Hi
I was diagnosed 6 weeks ago and I am starting chemo this week. I am feeling positive and strong ,ready to face this,I am 50 and in excellent health otherwise.
On the down side my mother has also been diagnosed with breast cancer this week, ( not triple negative).
I
Hi Tina
At least you’re in a better position to support your mother emotionally - it’s not easy to fully appreciate the trauma of that diagnosis unless you’ve been there.
Your treatment pathways are going to be very different, simply based on the fact that she has hormone receptors and you don’t. But please ignore the old trope that TNBC is a lost cause. In the two years I’ve been treated, two new drugs have appeared on the scene which target TNBC and there’s lots of research going on so new improvements are on their way.
Good luck with your treatment xx
The yellow consent forms for immunotherapy are very scary, because there is a risk of the immune system attacking healthy organs that were previously protected by the ‘checkpoint’ that the immunotherapy is targeting in order to allow the immune system to ‘see’ the cancer. An oncologist contact with around 6 years experience using Pembrolizumab for melanoma and SCLC told me they are generally very well tolerated. I am currently on pembrolizumab plus NAB-Paclitaxel for metastatic TNBC, and am finding it a lot easier than the treatment I had before in the primary setting (EC followed by Paclitaxel).
Hi
Thank you for your message.
I am on weekly Paclitaxel an three weekly Carboplatin and Pembro.

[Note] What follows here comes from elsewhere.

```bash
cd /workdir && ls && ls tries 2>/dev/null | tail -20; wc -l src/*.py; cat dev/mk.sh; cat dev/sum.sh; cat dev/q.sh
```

So far I had thinning hair but no side effects to mention.
I will be going on to EC in September and feeling quite anxious as I read it’s the strongest chemo available “red diable”
How was EC for you?
Kind regards.
Cristina x
Hi Tina
I just got diagnosed , triple negative
I am going to start next week. 6 months. First 3 months Pembro plus chemo, weekly . Then next 3 months ac plus Pembro every 3 weeks.
Any advice on how to keep neuropathy away?
Did you cold cap?
Any other advice?
Nervous and scared
Thank you next
Hi, I am just beginning my journey with TNBC. I was curious on how things are going for you because our stories sound very similar.
I am stage 1 but they found 2 different cancers in my right breast. One is TNBC and the other is not. I will begin the same meds that you have been taking next week.
Any advice or thoughts are greatly appreciated.